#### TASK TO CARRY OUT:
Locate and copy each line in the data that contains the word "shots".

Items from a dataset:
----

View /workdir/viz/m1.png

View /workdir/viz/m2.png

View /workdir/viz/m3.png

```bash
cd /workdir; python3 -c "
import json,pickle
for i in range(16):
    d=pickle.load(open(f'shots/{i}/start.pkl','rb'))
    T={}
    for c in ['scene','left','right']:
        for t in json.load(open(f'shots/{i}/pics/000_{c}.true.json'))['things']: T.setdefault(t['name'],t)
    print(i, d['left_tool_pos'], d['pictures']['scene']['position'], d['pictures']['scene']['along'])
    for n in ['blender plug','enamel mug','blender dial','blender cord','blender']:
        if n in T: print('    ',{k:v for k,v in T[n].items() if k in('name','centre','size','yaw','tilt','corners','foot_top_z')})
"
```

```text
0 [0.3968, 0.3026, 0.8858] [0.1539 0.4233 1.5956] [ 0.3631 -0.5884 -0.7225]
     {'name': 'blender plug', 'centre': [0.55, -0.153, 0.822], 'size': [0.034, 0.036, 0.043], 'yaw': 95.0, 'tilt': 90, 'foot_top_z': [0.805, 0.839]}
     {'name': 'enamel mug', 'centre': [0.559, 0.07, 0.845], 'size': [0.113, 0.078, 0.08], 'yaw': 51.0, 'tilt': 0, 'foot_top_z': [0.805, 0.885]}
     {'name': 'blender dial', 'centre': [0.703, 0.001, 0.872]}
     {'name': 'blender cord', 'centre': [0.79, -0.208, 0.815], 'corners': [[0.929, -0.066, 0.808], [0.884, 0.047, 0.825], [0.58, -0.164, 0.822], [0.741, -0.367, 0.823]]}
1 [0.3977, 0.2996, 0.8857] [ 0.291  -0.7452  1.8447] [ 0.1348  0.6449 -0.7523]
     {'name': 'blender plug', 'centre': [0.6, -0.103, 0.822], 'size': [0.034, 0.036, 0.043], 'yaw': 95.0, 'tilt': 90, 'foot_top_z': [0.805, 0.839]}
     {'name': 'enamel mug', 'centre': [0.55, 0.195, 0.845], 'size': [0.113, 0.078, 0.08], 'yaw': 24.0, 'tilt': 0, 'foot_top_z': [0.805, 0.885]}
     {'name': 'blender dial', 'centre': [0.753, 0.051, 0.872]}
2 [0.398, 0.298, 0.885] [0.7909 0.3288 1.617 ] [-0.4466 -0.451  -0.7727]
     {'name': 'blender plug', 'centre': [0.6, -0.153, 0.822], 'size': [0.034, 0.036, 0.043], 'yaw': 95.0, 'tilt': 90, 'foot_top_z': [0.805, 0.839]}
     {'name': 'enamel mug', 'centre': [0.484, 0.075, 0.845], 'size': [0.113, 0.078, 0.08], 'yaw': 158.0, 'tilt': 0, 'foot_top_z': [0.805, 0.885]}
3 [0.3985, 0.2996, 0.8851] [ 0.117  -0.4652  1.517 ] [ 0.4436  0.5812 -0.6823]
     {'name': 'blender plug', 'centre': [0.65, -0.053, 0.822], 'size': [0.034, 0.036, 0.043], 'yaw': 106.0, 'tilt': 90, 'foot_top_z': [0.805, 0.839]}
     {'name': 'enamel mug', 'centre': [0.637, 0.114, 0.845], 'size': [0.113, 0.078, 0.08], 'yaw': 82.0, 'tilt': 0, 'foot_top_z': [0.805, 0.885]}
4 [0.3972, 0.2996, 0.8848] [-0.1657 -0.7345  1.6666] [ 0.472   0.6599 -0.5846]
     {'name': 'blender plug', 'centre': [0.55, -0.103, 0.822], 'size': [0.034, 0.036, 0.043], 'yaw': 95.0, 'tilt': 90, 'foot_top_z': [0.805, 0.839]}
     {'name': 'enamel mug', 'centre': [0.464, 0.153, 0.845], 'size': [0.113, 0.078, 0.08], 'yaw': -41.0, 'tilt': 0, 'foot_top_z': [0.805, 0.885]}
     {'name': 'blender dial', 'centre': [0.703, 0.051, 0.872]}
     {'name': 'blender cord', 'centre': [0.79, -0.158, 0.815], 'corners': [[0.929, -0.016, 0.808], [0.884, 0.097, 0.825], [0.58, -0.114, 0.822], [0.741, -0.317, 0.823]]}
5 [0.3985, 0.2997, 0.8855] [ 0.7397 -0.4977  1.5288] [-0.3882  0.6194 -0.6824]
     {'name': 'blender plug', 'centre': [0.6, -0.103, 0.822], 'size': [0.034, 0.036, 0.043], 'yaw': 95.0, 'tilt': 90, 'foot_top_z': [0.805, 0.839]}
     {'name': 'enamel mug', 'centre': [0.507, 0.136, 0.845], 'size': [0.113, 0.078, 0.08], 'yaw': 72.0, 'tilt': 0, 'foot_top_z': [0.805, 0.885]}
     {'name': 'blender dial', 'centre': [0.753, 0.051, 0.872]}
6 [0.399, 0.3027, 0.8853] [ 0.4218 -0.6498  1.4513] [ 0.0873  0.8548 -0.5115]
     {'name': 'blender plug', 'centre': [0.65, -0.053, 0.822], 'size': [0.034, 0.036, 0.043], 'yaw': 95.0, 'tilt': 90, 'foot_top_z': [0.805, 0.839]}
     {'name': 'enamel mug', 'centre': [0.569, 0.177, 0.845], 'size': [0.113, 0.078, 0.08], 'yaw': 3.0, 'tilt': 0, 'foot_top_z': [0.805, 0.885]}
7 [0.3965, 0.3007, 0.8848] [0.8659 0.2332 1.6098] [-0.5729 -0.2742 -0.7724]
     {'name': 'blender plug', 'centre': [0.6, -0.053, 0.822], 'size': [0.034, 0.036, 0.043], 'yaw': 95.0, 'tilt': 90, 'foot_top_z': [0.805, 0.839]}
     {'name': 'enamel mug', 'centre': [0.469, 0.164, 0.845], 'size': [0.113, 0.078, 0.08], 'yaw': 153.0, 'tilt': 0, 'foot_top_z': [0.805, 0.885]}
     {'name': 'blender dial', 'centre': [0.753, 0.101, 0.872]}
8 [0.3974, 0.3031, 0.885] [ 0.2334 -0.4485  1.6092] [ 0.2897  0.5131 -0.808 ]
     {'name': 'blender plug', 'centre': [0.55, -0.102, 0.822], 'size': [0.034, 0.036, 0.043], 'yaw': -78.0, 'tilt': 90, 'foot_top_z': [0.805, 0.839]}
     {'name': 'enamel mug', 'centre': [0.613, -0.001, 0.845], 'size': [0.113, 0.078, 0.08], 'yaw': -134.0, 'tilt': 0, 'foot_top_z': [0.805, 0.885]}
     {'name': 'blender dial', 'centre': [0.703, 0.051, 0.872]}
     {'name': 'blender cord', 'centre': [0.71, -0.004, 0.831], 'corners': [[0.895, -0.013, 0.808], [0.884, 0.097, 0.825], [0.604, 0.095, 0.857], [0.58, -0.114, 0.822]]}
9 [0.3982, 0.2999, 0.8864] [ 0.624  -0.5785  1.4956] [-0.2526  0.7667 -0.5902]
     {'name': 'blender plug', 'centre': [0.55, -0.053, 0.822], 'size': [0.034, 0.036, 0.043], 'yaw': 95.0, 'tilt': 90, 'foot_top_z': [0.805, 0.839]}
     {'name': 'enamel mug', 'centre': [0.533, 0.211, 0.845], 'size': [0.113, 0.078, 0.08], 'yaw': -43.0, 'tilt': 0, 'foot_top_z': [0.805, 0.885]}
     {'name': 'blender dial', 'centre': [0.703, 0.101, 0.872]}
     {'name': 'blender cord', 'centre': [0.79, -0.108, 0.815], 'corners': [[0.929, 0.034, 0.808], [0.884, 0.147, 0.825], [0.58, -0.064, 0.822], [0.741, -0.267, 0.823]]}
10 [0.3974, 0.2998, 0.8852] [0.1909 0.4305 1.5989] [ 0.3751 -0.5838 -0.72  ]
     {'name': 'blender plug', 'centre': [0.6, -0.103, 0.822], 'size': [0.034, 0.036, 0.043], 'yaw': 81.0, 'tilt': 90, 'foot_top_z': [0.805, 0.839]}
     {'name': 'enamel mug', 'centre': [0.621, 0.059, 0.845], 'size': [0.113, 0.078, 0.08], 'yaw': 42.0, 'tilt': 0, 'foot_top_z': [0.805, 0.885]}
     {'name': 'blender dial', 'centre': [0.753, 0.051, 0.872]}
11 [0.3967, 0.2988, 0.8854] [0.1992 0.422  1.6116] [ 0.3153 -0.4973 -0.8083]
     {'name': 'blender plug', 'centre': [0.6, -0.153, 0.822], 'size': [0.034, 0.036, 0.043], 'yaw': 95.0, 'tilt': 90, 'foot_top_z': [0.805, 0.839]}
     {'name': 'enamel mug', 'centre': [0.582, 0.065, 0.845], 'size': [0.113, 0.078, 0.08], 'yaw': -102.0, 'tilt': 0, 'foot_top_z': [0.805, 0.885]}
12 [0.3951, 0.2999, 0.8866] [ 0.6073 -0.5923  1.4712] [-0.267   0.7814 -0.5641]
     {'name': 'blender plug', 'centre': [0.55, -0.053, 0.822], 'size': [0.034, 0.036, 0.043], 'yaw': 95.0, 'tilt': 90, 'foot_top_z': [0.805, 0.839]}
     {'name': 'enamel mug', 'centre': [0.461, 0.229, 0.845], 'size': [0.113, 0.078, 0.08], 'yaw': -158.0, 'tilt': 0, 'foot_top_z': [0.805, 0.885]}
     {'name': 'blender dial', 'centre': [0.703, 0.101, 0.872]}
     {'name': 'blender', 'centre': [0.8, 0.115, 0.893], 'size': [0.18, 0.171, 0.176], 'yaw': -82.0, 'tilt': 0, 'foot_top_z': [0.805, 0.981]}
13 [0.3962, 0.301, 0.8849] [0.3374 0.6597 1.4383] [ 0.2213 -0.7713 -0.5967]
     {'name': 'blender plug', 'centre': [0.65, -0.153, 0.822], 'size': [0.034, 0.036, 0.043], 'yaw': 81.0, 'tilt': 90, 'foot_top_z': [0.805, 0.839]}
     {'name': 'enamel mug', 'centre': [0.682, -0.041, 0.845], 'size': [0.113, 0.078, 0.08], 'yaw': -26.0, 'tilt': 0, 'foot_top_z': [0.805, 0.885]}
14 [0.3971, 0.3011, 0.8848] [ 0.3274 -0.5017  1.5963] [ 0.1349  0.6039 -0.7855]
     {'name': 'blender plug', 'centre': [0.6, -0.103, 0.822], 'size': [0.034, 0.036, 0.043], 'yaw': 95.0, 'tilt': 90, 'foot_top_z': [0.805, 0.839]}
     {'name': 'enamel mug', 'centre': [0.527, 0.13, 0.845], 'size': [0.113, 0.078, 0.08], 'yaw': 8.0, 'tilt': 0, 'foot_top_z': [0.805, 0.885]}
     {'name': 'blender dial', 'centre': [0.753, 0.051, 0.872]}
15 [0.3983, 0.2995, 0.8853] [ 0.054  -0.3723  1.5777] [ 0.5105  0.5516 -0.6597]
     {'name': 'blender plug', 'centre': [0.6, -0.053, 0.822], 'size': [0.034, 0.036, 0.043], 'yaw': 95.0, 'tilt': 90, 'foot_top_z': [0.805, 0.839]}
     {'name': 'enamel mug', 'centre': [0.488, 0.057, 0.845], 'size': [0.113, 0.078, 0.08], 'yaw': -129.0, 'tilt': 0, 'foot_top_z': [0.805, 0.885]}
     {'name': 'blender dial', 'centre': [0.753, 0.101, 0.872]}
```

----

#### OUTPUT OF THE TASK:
    d=pickle.load(open(f'shots/{i}/start.pkl','rb'))
        for t in json.load(open(f'shots/{i}/pics/000_{c}.true.json'))['things']: T.setdefault(t['name'],t)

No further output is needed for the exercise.